For a combination of political, economic and other reasons, Chinese outbound investment to “western countries” has fallen to virtually zero, and the challenge for “middle powers” in the future is nicely summed up by Jim O’Neil, a former UK investment banker, economist and Commercial Secretary to the UK Treasury, in “Week in China“:

“When you are a low-savings, current account deficit country, you rely on capital coming in from overseas. The UK needs to get net foreign capital from the rest of the world. It has to be careful about taking too much of a dogmatic stance about the circumstances in which the capital comes – otherwise it won’t come. Because of the sheer size of Chinese current account surpluses over the past 20 years, China has a lot of net capital that can flow around the world. But there are plenty of other places it can go, it doesn’t have to come here.

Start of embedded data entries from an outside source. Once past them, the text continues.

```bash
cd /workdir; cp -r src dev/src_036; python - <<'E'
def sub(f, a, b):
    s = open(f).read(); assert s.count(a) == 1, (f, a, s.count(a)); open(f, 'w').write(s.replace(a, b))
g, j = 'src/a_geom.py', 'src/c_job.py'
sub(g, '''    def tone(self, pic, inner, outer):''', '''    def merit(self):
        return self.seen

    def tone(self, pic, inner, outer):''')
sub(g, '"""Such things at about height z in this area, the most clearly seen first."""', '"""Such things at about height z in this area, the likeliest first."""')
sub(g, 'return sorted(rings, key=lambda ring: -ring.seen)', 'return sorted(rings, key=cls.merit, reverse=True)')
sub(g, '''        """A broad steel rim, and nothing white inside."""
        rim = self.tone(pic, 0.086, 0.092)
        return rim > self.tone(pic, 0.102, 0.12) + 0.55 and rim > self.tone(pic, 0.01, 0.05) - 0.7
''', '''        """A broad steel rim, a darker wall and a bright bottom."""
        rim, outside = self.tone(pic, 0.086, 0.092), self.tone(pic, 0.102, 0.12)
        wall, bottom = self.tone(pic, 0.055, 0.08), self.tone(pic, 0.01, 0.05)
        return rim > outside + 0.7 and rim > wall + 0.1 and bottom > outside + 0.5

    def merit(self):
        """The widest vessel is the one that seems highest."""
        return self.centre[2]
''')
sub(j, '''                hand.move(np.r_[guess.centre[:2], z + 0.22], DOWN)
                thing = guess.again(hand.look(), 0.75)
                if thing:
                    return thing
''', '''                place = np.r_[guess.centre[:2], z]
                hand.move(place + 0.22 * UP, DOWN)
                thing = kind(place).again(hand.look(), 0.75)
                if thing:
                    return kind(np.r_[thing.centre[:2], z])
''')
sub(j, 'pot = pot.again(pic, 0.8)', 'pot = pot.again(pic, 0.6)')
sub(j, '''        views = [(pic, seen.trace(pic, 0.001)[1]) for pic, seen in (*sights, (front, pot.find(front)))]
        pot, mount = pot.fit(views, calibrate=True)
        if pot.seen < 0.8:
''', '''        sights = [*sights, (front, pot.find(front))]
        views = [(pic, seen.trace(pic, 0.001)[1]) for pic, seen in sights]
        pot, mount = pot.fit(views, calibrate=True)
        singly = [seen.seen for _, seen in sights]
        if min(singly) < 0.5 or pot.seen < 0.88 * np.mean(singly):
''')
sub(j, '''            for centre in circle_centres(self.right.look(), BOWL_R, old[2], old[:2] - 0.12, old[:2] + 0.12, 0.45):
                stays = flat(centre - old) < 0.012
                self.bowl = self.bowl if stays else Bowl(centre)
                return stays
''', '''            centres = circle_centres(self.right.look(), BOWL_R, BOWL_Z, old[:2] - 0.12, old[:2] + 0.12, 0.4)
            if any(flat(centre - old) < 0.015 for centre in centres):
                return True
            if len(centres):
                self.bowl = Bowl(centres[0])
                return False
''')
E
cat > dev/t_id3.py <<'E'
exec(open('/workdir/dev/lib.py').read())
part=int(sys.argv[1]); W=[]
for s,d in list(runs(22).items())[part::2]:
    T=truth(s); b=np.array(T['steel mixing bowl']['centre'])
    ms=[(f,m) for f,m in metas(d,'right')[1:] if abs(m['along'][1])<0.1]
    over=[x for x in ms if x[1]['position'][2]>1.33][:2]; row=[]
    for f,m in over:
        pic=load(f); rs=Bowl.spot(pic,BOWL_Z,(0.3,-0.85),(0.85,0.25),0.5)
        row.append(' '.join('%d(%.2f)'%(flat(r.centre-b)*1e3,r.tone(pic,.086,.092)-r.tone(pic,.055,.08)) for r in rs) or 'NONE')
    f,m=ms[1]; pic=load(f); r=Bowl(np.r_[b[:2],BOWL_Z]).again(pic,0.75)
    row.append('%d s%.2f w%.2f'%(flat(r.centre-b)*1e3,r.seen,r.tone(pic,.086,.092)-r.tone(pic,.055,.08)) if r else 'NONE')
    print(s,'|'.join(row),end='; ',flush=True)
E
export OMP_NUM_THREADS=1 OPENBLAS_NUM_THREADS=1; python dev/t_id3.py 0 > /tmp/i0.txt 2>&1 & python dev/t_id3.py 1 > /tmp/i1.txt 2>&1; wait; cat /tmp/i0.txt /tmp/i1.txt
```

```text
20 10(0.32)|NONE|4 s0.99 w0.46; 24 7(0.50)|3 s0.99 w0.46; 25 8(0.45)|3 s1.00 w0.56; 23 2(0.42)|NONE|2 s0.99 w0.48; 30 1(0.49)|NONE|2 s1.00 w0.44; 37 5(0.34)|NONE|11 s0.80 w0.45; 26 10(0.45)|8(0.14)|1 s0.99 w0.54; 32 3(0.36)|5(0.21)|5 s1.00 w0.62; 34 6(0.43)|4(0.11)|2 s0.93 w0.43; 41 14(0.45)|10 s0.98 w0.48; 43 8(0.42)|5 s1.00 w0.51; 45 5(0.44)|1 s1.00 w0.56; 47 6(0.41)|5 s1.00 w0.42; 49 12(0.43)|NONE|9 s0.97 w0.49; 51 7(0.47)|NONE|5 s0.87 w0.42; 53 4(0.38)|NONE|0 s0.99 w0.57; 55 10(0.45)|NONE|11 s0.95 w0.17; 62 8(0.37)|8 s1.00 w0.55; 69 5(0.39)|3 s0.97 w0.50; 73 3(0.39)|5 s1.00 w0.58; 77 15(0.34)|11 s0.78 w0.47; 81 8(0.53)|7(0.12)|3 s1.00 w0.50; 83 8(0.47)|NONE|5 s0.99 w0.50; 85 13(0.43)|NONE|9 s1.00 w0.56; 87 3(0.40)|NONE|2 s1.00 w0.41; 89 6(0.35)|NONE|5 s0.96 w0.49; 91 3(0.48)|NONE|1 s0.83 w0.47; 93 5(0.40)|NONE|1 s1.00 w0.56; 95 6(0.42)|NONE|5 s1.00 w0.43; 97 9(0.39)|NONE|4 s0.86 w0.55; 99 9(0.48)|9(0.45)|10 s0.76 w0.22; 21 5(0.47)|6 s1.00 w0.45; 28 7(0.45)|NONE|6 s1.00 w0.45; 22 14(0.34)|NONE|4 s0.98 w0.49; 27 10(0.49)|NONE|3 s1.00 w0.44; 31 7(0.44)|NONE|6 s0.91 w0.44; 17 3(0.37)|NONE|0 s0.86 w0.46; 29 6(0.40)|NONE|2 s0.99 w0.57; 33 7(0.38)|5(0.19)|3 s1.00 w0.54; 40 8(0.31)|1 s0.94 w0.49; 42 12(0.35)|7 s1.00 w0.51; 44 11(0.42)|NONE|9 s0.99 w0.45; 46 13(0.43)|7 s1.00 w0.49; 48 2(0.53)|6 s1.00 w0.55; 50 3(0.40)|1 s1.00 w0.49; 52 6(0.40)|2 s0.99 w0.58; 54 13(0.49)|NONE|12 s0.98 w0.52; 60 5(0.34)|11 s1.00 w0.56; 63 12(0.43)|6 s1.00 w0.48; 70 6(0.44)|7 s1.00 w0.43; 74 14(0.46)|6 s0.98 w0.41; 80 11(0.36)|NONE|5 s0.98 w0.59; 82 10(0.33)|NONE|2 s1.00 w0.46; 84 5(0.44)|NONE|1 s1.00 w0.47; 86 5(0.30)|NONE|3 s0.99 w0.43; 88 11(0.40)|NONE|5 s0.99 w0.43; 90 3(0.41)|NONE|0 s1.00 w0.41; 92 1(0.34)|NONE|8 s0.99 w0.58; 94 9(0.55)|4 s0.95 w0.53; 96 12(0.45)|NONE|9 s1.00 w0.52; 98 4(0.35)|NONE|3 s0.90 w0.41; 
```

However, I do think the UK has been lax in lacking any kind of system about what can and can’t be done by non-British entities in the UK in investment terms. We have such a generally liberalised, laissez-faire system that we haven’t been thoughtful enough about the role of foreign capital in improving our productivity and social goals.

The UK is a country with very weak productivity, particularly in regions like the Midlands and the North. Even though we have great universities, we struggle to develop research-based entities that stay in the UK and provide a huge number of jobs. So in that sense I welcome a policy that sets the terms and conditions of how foreign investors – particularly Governments – can invest in the UK”.

I don’t think that the UK is the only country that needs to establish a clear and well thought out policy on how to deal with much needed foreign investment in the future, particularly coming from China.